O tempo é importante para os alimentos. Transforma-os, dá-lhes carácter, aprofunda sabores, faz despertar outros novos. Muitos alimentos são fermentados, e uma fermentação pede tempo, outros são curados, outros deixados a maturar. A carne maturada, hoje tão na moda, desenvolve características que a carne “fresca” não tem. Os queijos com longas curas têm sabores mais complexos e interessantes — assim como os vinhos. Há vida dentro destes alimentos, bactérias que os transformam, trabalhando para nós, em caves sombrias ou em câmaras frigoríficas.
O padeiro, a massa velha e a fermentação longa
Mário Rolando chega à redacção do PÚBLICO com um saco cheio de pães feitos por ele e um exemplar do livro 6000 anos de pão, de Heinrich Eduard Jacob.

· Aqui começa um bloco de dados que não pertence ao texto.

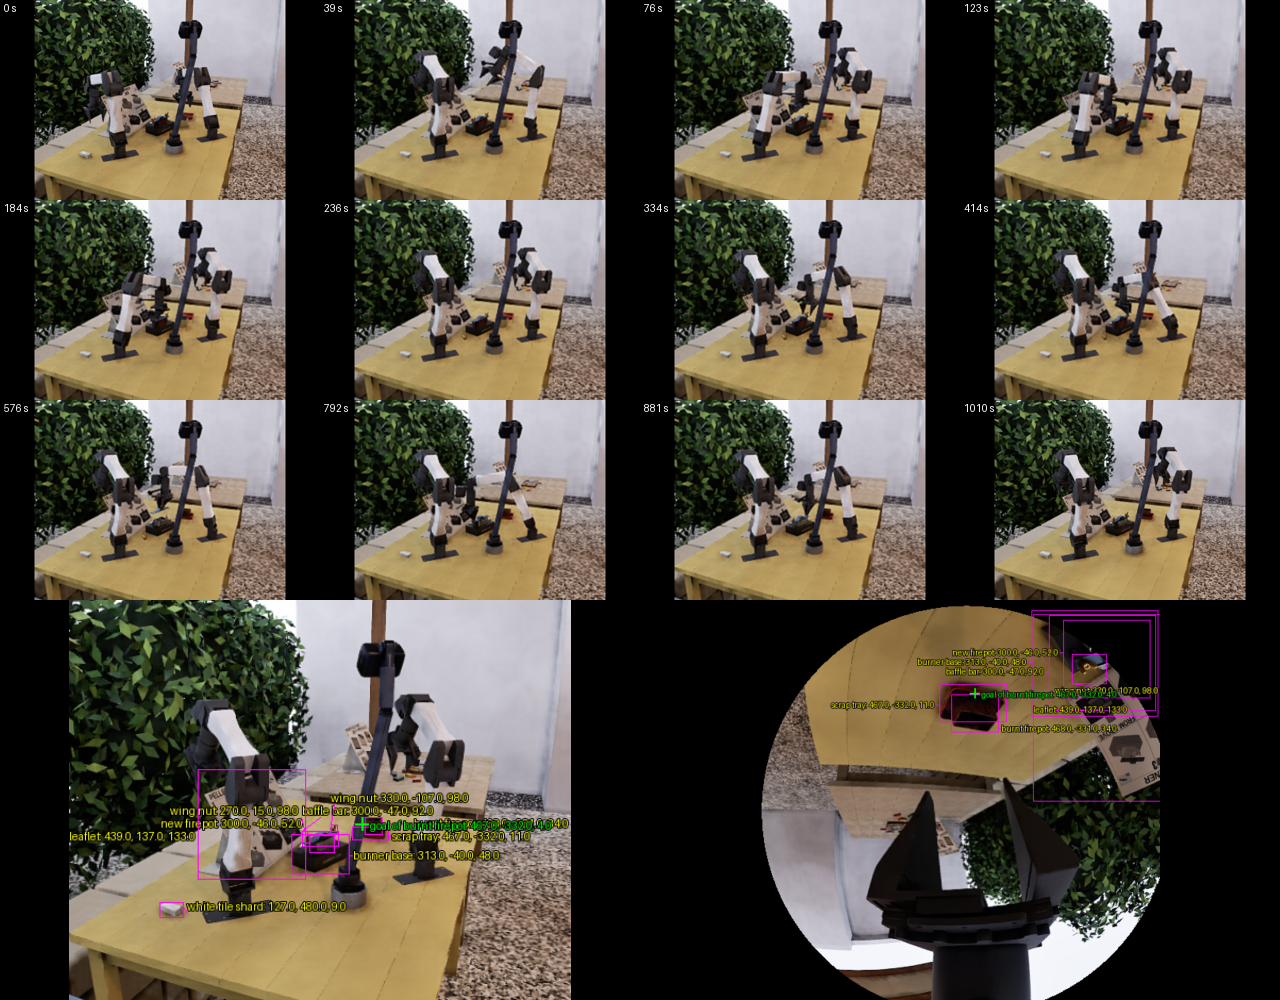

Vem satisfeito com o trabalho que fez: estes pães estiveram a fermentar 25 horas, tantas quantos os anos que o PÚBLICO está a festejar neste seu aniversário.

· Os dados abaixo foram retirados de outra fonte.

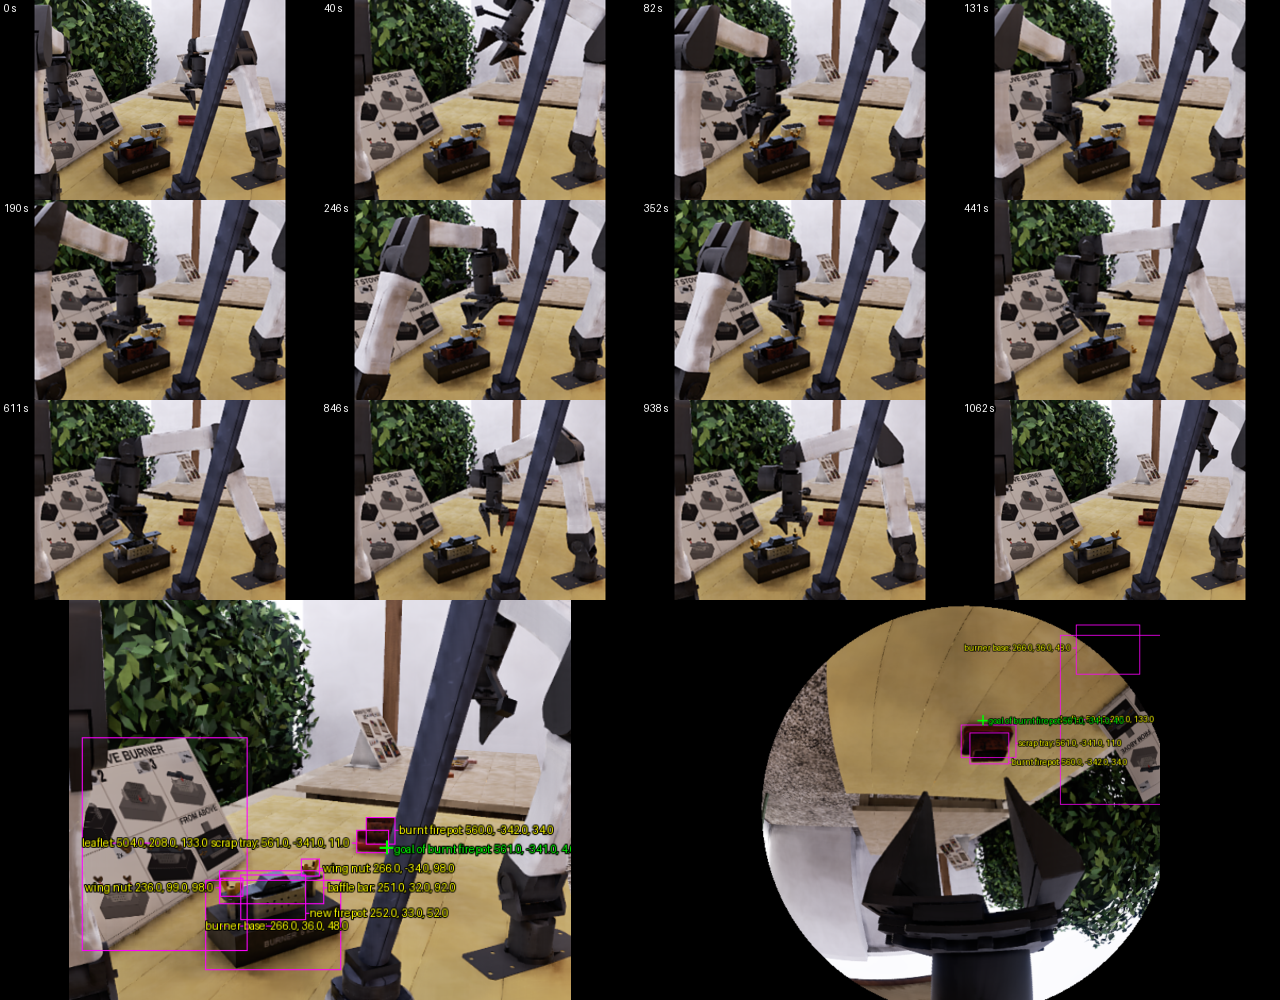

“Foram 25 horas de fermentação no frigorífico, a 8 graus, uma temperatura a que levedura trabalha muito devagar, mas trabalha. E por isso temos um pão rico em produtos de fermentação”, diz, enquanto tira os pães da mala e vai explicando as diferenças entre eles. Têm farinhas diferentes e leveduras também diferentes — um deles até tem miso, uma experiência que Mário nunca tinha feito antes — mas em comum, para além do tempo de fermentação, têm uma coisa muito importante: a utilização da massa velha.
“Em todos eles usei 50% de massa velha em relação ao peso da farinha. O nosso pão português com mais massa velha é o alentejano, que tem 20%”, afirma. Neste caso, Mário ainda decidiu usar duas massas velhas diferentes, mas fê-lo mais por dificuldade em decidir do que por outra razão. “Podia ter usado só uma, mas não consigo. Olho para uma, cheiro, acho fantástica, e depois fico indeciso. Tenho uma com dois anos, outra com um ano e meio, vou misturando e elas vão ganhando uma vida diferente e vão tendo cheiros e sabores diferentes.”
Mário é formador na Associação dos Cozinheiros Profissionais de Portugal, onde ensina panificação e pastelaria, e recentemente tem feito o pão para jantares de chefs– o último foi o de Leo Carreira, um dos jantares da iniciativa Sangue na Guelra, organizado pela Amuse Bouche na Cozinha Popular da Mouraria, em Lisboa. E, à mesa, os pães de Mário distinguem-se precisamente por essa complexidade de aromas e sabores que vêm das massas velhas e das fermentações longas.
“Tradicionalmente usavam-se muito as massas velhas porque era a única forma de fazer crescer o pão”, recorda. Era assim com a bisavó de Mário, que, em Messinas, tinha a sua massa velha e todos os finais de semana fazia pão. “Agora muitas pessoas estão a voltar a cozer o próprio pão”, afirma, garantindo que tem havido um interesse crescente por esta questão das massas velhas.
“No tempo da minha bisavó não havia fermento comercial na serra. Mas depois começou a ser fácil comprar levedura, primeiro a de cerveja, depois a comercial, e foi-se perdendo o hábito. E temos um polvo gigantesco que são os fornecedores de matéria-prima para padaria e pastelaria, multinacionais que têm uma força brutal e que invadiram o mercado.” Mas, continua Mário, são estas mesmas multinacionais que começam também a reconhecer a importância das massas velhas e dos processos artesanais. “Algumas têm já colecções extraordinárias de massas velhas de todo o mundo.”